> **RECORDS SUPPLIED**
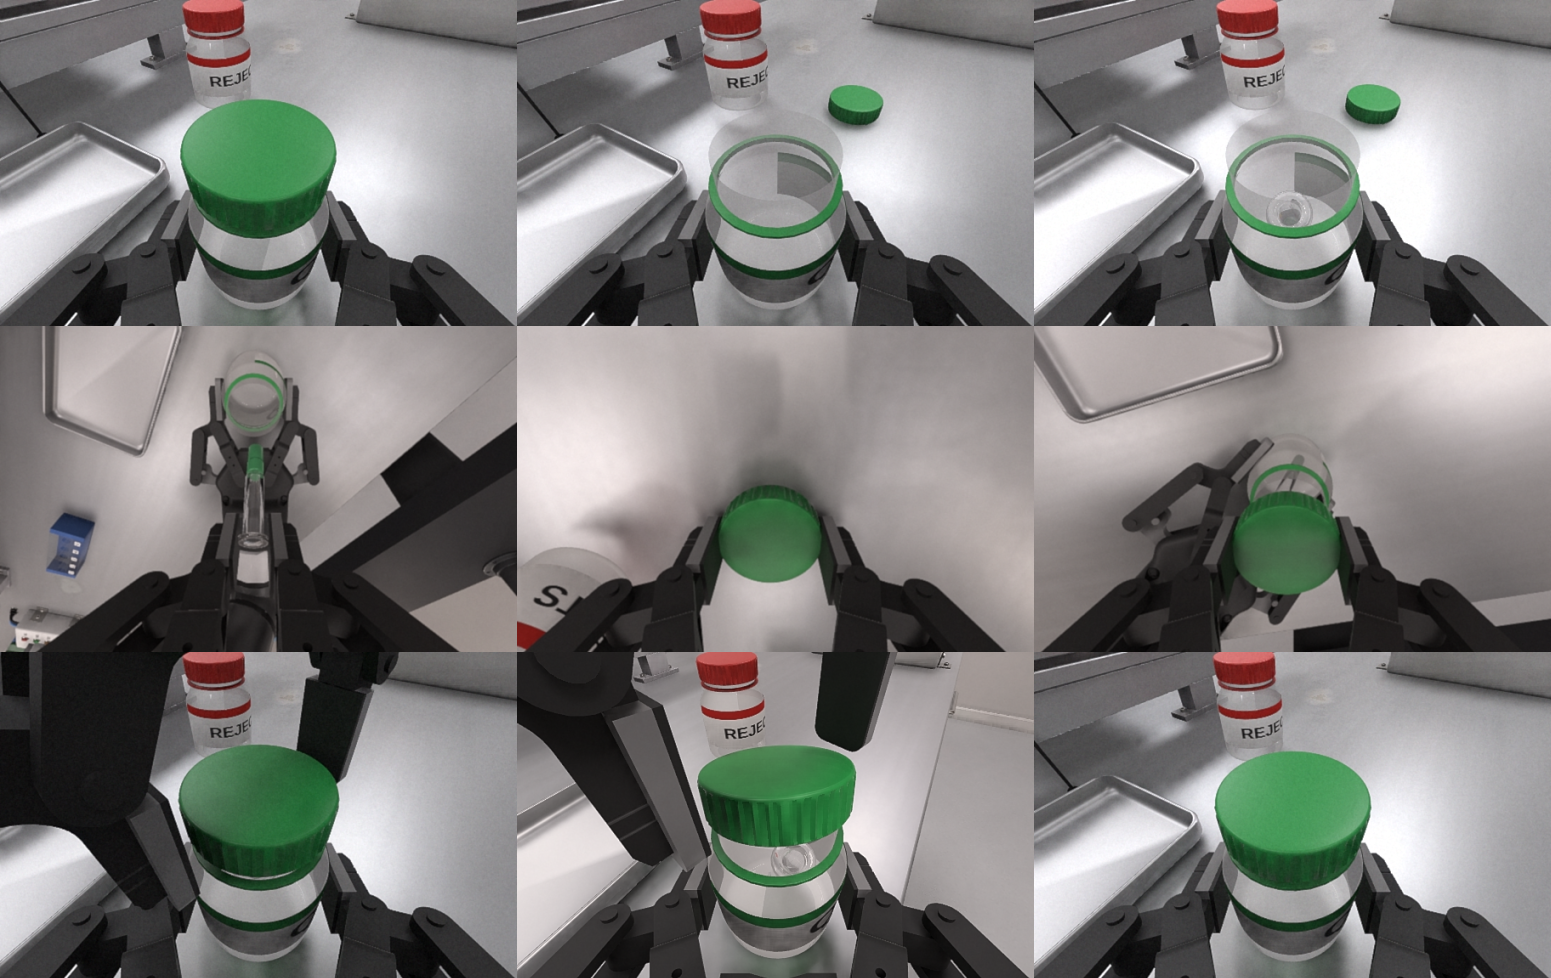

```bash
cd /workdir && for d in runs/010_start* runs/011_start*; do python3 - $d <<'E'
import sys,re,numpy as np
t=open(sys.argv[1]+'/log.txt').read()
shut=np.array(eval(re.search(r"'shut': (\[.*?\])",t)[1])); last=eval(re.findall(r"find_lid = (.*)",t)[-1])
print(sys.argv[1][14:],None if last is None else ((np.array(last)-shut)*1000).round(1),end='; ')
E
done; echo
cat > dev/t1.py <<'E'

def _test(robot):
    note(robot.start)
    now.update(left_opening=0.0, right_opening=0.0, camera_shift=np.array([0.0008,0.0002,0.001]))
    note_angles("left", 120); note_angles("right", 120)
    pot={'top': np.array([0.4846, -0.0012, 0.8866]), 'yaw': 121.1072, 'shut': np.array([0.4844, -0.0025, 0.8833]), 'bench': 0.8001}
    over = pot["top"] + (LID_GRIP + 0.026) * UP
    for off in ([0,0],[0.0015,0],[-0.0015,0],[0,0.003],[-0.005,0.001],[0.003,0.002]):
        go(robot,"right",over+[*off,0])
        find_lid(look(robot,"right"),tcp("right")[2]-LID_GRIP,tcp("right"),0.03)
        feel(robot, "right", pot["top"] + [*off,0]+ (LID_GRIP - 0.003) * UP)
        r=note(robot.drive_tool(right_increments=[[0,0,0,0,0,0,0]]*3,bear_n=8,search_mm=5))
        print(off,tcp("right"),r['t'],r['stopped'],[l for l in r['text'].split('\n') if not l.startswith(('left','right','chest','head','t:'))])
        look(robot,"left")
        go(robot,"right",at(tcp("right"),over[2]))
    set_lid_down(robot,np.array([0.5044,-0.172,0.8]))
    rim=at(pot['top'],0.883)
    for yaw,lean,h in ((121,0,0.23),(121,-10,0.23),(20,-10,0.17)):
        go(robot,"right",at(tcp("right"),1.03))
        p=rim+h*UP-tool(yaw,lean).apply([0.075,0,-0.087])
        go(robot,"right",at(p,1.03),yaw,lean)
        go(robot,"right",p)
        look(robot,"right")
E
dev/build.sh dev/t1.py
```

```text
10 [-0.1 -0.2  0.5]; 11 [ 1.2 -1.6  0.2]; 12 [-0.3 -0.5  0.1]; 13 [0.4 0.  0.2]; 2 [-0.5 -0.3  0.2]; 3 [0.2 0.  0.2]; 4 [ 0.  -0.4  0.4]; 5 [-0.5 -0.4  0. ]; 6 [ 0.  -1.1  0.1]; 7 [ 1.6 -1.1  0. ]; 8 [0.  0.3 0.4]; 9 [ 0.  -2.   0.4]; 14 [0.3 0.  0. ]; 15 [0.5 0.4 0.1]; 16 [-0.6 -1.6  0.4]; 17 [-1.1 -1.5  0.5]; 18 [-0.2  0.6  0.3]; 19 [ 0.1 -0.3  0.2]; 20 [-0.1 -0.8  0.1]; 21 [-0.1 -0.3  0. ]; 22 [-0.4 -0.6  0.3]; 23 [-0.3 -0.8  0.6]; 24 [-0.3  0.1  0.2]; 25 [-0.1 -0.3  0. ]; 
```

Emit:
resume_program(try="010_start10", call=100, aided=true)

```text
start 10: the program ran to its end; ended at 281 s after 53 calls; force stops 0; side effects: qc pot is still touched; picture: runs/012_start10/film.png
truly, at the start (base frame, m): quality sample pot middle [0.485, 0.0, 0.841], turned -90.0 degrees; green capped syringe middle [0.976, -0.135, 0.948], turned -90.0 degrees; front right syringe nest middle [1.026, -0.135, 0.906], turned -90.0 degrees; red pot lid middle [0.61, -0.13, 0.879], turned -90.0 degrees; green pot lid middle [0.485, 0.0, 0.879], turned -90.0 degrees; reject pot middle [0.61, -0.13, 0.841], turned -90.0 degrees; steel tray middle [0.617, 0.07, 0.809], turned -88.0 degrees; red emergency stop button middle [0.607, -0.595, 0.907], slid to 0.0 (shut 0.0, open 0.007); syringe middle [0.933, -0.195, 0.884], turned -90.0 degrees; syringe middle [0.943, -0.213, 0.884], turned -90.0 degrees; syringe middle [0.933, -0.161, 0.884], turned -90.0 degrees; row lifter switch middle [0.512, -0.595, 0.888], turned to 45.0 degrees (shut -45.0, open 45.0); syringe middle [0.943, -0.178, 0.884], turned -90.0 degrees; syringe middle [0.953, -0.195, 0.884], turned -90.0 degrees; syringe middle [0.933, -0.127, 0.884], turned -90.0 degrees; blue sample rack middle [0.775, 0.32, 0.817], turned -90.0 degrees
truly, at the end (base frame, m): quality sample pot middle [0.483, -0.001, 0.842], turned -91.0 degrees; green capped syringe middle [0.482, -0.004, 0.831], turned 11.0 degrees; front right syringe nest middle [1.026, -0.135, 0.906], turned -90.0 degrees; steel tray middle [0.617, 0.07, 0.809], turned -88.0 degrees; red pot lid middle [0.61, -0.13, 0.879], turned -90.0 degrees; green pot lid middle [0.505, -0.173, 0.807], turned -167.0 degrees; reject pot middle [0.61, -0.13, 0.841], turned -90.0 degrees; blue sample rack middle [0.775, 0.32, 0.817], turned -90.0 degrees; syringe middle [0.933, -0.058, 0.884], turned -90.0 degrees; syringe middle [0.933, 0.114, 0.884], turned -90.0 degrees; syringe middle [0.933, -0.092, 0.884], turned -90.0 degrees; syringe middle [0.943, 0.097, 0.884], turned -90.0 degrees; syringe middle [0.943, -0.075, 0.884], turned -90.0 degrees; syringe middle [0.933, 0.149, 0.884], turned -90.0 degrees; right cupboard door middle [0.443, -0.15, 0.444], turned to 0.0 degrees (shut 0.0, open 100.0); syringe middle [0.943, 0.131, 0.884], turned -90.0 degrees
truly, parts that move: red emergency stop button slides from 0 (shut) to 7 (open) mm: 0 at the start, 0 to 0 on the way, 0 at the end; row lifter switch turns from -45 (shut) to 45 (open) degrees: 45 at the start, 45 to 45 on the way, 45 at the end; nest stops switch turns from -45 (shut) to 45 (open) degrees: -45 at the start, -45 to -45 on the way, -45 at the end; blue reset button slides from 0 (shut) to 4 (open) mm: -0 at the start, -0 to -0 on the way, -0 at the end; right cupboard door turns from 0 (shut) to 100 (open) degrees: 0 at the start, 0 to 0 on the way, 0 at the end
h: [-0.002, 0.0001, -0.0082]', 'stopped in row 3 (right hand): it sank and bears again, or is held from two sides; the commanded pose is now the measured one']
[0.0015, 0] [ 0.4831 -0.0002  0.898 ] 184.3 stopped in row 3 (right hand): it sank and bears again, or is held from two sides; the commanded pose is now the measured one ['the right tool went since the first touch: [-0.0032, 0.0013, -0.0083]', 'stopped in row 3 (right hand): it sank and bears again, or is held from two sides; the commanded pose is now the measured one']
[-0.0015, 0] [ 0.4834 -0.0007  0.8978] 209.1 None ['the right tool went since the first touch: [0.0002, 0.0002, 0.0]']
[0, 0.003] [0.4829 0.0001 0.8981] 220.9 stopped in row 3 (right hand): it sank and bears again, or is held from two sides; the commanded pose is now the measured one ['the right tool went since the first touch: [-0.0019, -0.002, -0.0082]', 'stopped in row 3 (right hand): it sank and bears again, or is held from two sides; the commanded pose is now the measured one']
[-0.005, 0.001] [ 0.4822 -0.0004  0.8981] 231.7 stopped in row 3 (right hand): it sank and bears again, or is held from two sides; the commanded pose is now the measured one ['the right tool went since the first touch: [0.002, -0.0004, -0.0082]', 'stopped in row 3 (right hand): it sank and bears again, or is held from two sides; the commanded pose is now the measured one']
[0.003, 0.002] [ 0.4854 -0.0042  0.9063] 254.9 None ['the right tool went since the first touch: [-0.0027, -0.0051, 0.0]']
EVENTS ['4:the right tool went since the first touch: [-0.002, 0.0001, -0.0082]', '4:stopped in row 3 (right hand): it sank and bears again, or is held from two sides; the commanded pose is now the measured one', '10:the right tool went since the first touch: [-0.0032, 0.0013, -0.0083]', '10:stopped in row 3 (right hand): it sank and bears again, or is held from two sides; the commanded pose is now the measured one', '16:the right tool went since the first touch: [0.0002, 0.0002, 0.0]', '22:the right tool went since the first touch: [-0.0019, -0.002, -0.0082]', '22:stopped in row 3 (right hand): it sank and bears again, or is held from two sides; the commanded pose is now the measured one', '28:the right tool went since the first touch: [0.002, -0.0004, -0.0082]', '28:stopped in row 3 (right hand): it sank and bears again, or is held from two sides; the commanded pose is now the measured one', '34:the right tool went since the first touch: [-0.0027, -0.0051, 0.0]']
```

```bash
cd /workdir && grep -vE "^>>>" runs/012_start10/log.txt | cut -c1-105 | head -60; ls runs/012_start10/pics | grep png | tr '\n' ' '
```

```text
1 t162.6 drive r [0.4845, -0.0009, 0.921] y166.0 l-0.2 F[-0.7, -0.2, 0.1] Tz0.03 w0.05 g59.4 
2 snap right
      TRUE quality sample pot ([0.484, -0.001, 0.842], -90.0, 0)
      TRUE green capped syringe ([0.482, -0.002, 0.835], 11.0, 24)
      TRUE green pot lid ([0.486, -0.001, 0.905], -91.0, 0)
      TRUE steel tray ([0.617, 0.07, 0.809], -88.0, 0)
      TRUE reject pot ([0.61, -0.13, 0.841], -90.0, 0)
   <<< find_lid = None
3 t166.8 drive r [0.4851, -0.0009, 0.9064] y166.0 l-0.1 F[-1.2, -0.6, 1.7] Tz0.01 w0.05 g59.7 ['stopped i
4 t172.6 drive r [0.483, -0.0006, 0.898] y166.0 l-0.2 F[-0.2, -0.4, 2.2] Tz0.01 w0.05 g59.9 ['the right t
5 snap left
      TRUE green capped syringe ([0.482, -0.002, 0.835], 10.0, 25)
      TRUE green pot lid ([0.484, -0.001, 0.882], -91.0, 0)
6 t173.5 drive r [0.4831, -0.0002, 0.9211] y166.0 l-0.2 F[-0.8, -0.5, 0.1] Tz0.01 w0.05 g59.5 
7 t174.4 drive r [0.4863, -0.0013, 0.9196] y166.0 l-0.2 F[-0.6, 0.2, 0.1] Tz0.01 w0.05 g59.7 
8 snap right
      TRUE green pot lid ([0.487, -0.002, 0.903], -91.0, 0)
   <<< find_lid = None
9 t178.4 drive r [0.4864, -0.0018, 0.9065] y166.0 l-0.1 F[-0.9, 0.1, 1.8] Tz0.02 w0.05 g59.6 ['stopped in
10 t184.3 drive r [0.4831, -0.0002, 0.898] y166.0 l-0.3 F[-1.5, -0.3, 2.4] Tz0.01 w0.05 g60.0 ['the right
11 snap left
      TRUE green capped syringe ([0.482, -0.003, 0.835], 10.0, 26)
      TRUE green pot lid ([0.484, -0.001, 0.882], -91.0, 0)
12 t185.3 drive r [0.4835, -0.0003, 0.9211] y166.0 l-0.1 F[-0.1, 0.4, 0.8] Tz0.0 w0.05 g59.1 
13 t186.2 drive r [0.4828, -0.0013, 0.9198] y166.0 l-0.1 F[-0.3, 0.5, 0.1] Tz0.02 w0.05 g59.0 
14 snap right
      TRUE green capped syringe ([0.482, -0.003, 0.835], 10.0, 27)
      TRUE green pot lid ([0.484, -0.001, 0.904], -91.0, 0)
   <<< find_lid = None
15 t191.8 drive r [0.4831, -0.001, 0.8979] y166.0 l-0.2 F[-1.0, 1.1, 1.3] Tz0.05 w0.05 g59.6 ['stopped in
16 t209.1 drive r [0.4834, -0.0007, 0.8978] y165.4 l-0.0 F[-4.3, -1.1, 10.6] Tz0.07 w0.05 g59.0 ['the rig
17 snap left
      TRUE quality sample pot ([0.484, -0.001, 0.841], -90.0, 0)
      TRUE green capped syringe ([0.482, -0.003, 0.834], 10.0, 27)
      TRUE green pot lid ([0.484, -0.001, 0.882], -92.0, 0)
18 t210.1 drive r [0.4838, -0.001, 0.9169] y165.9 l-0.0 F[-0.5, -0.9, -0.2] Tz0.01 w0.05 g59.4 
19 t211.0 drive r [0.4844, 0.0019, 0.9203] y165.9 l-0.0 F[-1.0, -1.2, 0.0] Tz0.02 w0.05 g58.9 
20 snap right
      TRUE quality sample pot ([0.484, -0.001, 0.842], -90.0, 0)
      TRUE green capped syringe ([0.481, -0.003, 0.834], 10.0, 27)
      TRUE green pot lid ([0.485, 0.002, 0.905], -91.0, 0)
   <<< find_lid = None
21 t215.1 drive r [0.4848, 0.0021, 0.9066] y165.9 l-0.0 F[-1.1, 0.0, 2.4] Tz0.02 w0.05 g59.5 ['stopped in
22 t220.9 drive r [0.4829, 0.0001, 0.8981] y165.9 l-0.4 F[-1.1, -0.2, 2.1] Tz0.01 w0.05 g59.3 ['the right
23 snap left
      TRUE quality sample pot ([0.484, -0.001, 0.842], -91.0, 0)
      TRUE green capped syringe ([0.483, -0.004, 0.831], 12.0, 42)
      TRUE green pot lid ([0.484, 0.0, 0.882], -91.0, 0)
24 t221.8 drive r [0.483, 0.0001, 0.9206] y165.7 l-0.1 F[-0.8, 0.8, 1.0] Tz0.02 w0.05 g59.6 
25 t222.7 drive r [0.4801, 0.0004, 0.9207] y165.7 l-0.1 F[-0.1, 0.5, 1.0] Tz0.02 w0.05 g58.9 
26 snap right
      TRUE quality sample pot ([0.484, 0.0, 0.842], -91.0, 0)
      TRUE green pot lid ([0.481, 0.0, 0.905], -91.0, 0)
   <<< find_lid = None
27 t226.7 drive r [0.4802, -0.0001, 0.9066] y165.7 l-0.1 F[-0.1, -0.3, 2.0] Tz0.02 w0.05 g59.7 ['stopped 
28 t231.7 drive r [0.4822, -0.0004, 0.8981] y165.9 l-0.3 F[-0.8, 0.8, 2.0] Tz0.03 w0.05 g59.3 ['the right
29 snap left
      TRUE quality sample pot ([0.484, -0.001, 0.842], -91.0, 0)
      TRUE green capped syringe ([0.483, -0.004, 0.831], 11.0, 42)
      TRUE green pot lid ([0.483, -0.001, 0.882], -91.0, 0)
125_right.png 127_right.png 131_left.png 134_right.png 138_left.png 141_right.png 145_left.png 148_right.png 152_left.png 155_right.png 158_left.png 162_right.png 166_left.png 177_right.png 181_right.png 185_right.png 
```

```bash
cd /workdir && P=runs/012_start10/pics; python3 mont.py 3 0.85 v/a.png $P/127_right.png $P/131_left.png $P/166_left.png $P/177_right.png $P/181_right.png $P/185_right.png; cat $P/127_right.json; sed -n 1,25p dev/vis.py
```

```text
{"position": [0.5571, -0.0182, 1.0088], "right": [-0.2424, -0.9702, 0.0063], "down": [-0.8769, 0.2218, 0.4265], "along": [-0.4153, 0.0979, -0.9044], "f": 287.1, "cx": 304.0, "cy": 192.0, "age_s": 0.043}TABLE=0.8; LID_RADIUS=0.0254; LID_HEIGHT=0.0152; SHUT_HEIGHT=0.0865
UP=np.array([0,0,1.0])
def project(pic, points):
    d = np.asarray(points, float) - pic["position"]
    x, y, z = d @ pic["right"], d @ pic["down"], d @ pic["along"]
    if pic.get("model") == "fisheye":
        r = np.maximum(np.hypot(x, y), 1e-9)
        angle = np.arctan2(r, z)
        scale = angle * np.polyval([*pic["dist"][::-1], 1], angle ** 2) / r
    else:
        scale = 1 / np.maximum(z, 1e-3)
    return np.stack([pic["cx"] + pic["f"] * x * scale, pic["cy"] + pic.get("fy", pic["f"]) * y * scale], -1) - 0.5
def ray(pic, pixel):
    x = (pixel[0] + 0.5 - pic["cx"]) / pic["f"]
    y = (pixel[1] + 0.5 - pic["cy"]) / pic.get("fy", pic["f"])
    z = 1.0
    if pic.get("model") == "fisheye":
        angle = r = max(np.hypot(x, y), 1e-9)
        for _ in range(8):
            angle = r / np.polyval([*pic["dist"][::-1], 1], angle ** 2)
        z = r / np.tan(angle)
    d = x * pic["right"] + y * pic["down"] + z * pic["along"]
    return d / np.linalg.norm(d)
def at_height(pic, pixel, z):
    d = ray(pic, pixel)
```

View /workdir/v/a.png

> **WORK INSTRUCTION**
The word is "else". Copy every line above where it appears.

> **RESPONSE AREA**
print(sys.argv[1][14:],None if last is None else ((np.array(last)-shut)*1000).round(1),end='; ')
    else:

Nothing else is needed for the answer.